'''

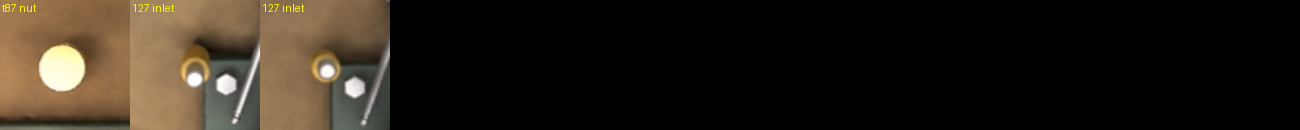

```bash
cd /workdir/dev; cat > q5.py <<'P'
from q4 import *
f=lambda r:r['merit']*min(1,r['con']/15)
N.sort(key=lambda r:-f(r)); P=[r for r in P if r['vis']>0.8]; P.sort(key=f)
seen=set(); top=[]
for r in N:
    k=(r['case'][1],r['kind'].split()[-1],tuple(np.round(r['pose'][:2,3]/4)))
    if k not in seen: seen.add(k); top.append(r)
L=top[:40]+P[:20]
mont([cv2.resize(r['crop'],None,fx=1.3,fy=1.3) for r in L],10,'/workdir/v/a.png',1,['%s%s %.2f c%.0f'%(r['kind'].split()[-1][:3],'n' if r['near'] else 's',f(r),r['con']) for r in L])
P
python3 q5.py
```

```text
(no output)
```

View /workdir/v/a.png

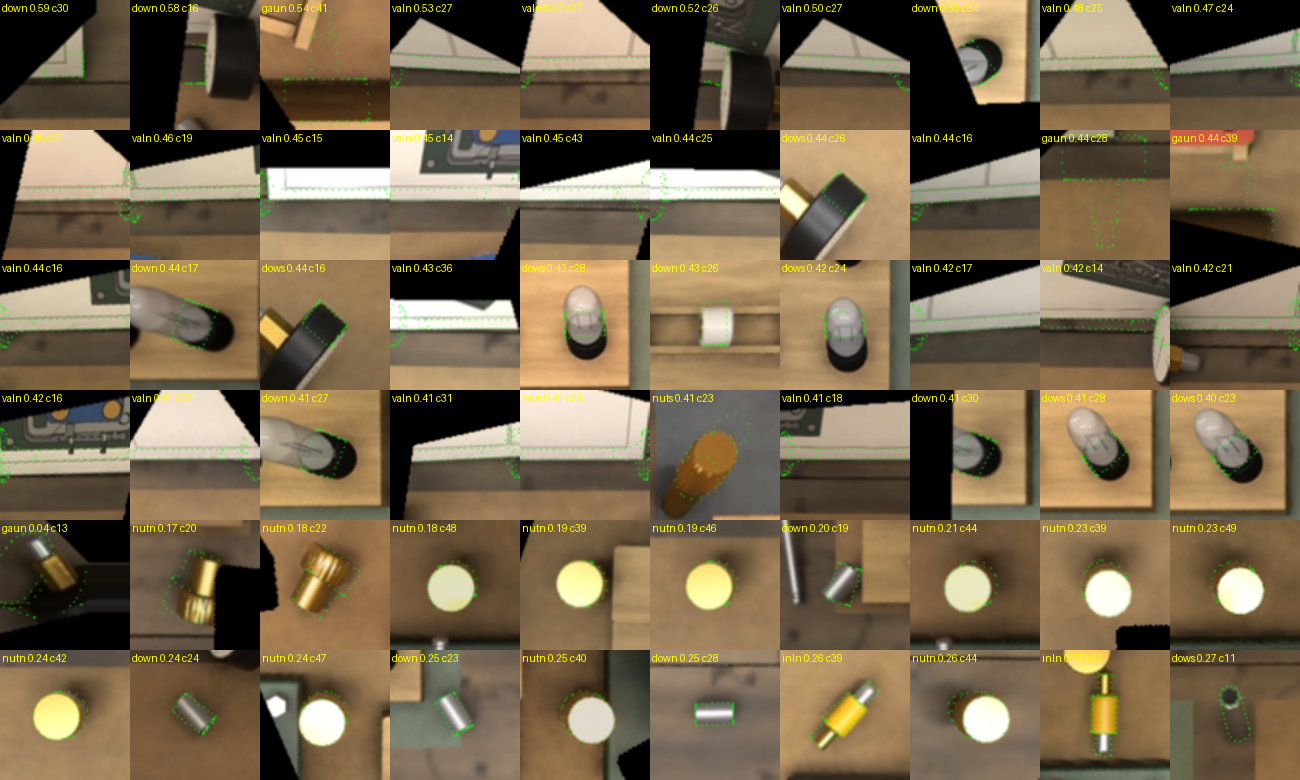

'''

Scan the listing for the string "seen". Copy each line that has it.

seen=set(); top=[]
    if k not in seen: seen.add(k); top.append(r)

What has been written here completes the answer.